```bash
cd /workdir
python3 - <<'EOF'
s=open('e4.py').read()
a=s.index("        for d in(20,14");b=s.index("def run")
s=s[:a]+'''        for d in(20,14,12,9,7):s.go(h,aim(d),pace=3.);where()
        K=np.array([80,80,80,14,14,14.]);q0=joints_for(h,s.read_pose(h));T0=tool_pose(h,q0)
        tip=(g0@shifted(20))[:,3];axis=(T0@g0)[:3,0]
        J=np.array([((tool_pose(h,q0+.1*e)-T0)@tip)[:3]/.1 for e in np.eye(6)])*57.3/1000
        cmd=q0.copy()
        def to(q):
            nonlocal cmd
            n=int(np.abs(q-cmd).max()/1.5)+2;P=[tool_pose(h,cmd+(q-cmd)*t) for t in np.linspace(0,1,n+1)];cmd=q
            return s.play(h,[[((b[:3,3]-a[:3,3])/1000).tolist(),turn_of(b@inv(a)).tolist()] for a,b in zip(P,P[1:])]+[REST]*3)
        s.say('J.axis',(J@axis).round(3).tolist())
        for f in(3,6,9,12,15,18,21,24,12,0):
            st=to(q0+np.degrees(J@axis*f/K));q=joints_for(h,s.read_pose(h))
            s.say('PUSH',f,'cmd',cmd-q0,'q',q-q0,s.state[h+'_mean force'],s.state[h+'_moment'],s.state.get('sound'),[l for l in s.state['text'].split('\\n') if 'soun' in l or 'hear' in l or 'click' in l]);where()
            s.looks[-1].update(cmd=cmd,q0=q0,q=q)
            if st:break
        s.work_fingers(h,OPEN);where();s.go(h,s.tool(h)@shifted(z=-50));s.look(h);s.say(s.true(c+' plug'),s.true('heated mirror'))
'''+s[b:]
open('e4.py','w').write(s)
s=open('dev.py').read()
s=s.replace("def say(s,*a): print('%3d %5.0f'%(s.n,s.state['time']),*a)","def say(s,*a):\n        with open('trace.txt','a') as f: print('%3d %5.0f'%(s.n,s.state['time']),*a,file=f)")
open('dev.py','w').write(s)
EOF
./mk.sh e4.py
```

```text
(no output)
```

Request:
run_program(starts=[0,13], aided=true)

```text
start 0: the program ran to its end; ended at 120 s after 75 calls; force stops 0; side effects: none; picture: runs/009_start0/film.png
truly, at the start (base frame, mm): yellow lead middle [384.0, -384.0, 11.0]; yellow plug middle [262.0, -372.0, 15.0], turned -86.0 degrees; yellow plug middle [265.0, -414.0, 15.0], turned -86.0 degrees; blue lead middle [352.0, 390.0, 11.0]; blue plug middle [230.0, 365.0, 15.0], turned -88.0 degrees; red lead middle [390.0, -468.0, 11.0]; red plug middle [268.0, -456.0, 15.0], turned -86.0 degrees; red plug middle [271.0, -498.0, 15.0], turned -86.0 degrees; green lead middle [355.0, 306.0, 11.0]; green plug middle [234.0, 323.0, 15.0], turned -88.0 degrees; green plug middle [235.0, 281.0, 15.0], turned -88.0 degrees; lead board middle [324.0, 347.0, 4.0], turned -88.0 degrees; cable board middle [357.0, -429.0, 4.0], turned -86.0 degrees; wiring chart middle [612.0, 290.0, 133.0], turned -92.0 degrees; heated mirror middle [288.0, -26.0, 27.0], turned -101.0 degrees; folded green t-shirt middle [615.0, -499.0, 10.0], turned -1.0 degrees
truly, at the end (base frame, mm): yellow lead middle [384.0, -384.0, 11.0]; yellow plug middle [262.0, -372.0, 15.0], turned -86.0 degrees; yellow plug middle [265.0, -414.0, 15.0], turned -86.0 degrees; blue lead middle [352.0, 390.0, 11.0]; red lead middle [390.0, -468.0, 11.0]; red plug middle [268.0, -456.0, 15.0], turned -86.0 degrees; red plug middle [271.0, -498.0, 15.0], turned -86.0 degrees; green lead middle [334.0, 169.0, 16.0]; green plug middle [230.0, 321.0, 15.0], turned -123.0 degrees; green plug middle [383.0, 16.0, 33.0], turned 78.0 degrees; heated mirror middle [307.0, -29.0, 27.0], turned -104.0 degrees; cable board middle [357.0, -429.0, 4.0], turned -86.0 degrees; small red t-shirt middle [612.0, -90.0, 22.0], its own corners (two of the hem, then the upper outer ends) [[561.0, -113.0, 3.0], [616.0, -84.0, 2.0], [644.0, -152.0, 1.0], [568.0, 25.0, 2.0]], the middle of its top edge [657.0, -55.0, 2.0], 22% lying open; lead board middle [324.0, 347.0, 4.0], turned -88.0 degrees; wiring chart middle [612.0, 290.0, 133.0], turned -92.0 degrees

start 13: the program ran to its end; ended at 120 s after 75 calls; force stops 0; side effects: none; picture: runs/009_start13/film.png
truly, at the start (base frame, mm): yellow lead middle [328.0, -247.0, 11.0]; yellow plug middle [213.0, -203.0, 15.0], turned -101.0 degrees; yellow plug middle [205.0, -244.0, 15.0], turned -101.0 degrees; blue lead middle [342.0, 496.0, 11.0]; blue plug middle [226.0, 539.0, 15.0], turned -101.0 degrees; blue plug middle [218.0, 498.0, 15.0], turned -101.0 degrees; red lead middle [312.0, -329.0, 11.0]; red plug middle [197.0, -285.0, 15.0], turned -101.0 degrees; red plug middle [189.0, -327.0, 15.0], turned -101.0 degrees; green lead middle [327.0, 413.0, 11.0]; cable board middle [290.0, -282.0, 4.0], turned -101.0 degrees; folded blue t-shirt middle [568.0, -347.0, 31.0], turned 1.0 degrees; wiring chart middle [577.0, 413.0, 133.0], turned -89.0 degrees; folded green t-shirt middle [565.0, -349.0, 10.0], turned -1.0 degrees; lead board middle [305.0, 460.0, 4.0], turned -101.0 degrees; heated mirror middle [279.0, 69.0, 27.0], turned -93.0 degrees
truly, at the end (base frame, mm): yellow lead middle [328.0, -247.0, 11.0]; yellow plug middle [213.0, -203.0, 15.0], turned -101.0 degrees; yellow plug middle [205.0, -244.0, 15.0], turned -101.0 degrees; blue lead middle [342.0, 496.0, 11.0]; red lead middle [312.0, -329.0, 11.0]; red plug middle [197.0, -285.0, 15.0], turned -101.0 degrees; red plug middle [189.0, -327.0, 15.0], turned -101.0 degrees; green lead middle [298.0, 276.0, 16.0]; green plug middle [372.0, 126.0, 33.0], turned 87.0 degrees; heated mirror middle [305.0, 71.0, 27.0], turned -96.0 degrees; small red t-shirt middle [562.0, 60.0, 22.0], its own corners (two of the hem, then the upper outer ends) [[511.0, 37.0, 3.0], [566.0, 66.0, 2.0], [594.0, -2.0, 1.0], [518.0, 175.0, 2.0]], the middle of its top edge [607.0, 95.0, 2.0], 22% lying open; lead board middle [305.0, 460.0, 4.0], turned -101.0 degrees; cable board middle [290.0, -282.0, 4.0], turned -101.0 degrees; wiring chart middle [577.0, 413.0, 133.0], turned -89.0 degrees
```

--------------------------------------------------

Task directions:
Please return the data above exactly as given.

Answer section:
```bash
cd /workdir
python3 - <<'EOF'
s=open('e4.py').read()
a=s.index("        for d in(20,14");b=s.index("def run")
s=s[:a]+'''        for d in(20,14,12,9,7):s.go(h,aim(d),pace=3.);where()
        K=np.array([80,80,80,14,14,14.]);q0=joints_for(h,s.read_pose(h));T0=tool_pose(h,q0)
        tip=(g0@shifted(20))[:,3];axis=(T0@g0)[:3,0]
        J=np.array([((tool_pose(h,q0+.1*e)-T0)@tip)[:3]/.1 for e in np.eye(6)])*57.3/1000
        cmd=q0.copy()
        def to(q):
            nonlocal cmd
            n=int(np.abs(q-cmd).max()/1.5)+2;P=[tool_pose(h,cmd+(q-cmd)*t) for t in np.linspace(0,1,n+1)];cmd=q
            return s.play(h,[[((b[:3,3]-a[:3,3])/1000).tolist(),turn_of(b@inv(a)).tolist()] for a,b in zip(P,P[1:])]+[REST]*3)
        s.say('J.axis',(J@axis).round(3).tolist())
        for f in(3,6,9,12,15,18,21,24,12,0):
            st=to(q0+np.degrees(J@axis*f/K));q=joints_for(h,s.read_pose(h))
            s.say('PUSH',f,'cmd',cmd-q0,'q',q-q0,s.state[h+'_mean force'],s.state[h+'_moment'],s.state.get('sound'),[l for l in s.state['text'].split('\\n') if 'soun' in l or 'hear' in l or 'click' in l]);where()
            s.looks[-1].update(cmd=cmd,q0=q0,q=q)
            if st:break
        s.work_fingers(h,OPEN);where();s.go(h,s.tool(h)@shifted(z=-50));s.look(h);s.say(s.true(c+' plug'),s.true('heated mirror'))
'''+s[b:]
open('e4.py','w').write(s)
s=open('dev.py').read()
s=s.replace("def say(s,*a): print('%3d %5.0f'%(s.n,s.state['time']),*a)","def say(s,*a):\n        with open('trace.txt','a') as f: print('%3d %5.0f'%(s.n,s.state['time']),*a,file=f)")
open('dev.py','w').write(s)
EOF
./mk.sh e4.py
```

```text
(no output)
```

Request:
run_program(starts=[0,13], aided=true)

```text
start 0: the program ran to its end; ended at 120 s after 75 calls; force stops 0; side effects: none; picture: runs/009_start0/film.png
truly, at the start (base frame, mm): yellow lead middle [384.0, -384.0, 11.0]; yellow plug middle [262.0, -372.0, 15.0], turned -86.0 degrees; yellow plug middle [265.0, -414.0, 15.0], turned -86.0 degrees; blue lead middle [352.0, 390.0, 11.0]; blue plug middle [230.0, 365.0, 15.0], turned -88.0 degrees; red lead middle [390.0, -468.0, 11.0]; red plug middle [268.0, -456.0, 15.0], turned -86.0 degrees; red plug middle [271.0, -498.0, 15.0], turned -86.0 degrees; green lead middle [355.0, 306.0, 11.0]; green plug middle [234.0, 323.0, 15.0], turned -88.0 degrees; green plug middle [235.0, 281.0, 15.0], turned -88.0 degrees; lead board middle [324.0, 347.0, 4.0], turned -88.0 degrees; cable board middle [357.0, -429.0, 4.0], turned -86.0 degrees; wiring chart middle [612.0, 290.0, 133.0], turned -92.0 degrees; heated mirror middle [288.0, -26.0, 27.0], turned -101.0 degrees; folded green t-shirt middle [615.0, -499.0, 10.0], turned -1.0 degrees
truly, at the end (base frame, mm): yellow lead middle [384.0, -384.0, 11.0]; yellow plug middle [262.0, -372.0, 15.0], turned -86.0 degrees; yellow plug middle [265.0, -414.0, 15.0], turned -86.0 degrees; blue lead middle [352.0, 390.0, 11.0]; red lead middle [390.0, -468.0, 11.0]; red plug middle [268.0, -456.0, 15.0], turned -86.0 degrees; red plug middle [271.0, -498.0, 15.0], turned -86.0 degrees; green lead middle [334.0, 169.0, 16.0]; green plug middle [230.0, 321.0, 15.0], turned -123.0 degrees; green plug middle [383.0, 16.0, 33.0], turned 78.0 degrees; heated mirror middle [307.0, -29.0, 27.0], turned -104.0 degrees; cable board middle [357.0, -429.0, 4.0], turned -86.0 degrees; small red t-shirt middle [612.0, -90.0, 22.0], its own corners (two of the hem, then the upper outer ends) [[561.0, -113.0, 3.0], [616.0, -84.0, 2.0], [644.0, -152.0, 1.0], [568.0, 25.0, 2.0]], the middle of its top edge [657.0, -55.0, 2.0], 22% lying open; lead board middle [324.0, 347.0, 4.0], turned -88.0 degrees; wiring chart middle [612.0, 290.0, 133.0], turned -92.0 degrees

start 13: the program ran to its end; ended at 120 s after 75 calls; force stops 0; side effects: none; picture: runs/009_start13/film.png
truly, at the start (base frame, mm): yellow lead middle [328.0, -247.0, 11.0]; yellow plug middle [213.0, -203.0, 15.0], turned -101.0 degrees; yellow plug middle [205.0, -244.0, 15.0], turned -101.0 degrees; blue lead middle [342.0, 496.0, 11.0]; blue plug middle [226.0, 539.0, 15.0], turned -101.0 degrees; blue plug middle [218.0, 498.0, 15.0], turned -101.0 degrees; red lead middle [312.0, -329.0, 11.0]; red plug middle [197.0, -285.0, 15.0], turned -101.0 degrees; red plug middle [189.0, -327.0, 15.0], turned -101.0 degrees; green lead middle [327.0, 413.0, 11.0]; cable board middle [290.0, -282.0, 4.0], turned -101.0 degrees; folded blue t-shirt middle [568.0, -347.0, 31.0], turned 1.0 degrees; wiring chart middle [577.0, 413.0, 133.0], turned -89.0 degrees; folded green t-shirt middle [565.0, -349.0, 10.0], turned -1.0 degrees; lead board middle [305.0, 460.0, 4.0], turned -101.0 degrees; heated mirror middle [279.0, 69.0, 27.0], turned -93.0 degrees
truly, at the end (base frame, mm): yellow lead middle [328.0, -247.0, 11.0]; yellow plug middle [213.0, -203.0, 15.0], turned -101.0 degrees; yellow plug middle [205.0, -244.0, 15.0], turned -101.0 degrees; blue lead middle [342.0, 496.0, 11.0]; red lead middle [312.0, -329.0, 11.0]; red plug middle [197.0, -285.0, 15.0], turned -101.0 degrees; red plug middle [189.0, -327.0, 15.0], turned -101.0 degrees; green lead middle [298.0, 276.0, 16.0]; green plug middle [372.0, 126.0, 33.0], turned 87.0 degrees; heated mirror middle [305.0, 71.0, 27.0], turned -96.0 degrees; small red t-shirt middle [562.0, 60.0, 22.0], its own corners (two of the hem, then the upper outer ends) [[511.0, 37.0, 3.0], [566.0, 66.0, 2.0], [594.0, -2.0, 1.0], [518.0, 175.0, 2.0]], the middle of its top edge [607.0, 95.0, 2.0], 22% lying open; lead board middle [305.0, 460.0, 4.0], turned -101.0 degrees; cable board middle [290.0, -282.0, 4.0], turned -101.0 degrees; wiring chart middle [577.0, 413.0, 133.0], turned -89.0 degrees
```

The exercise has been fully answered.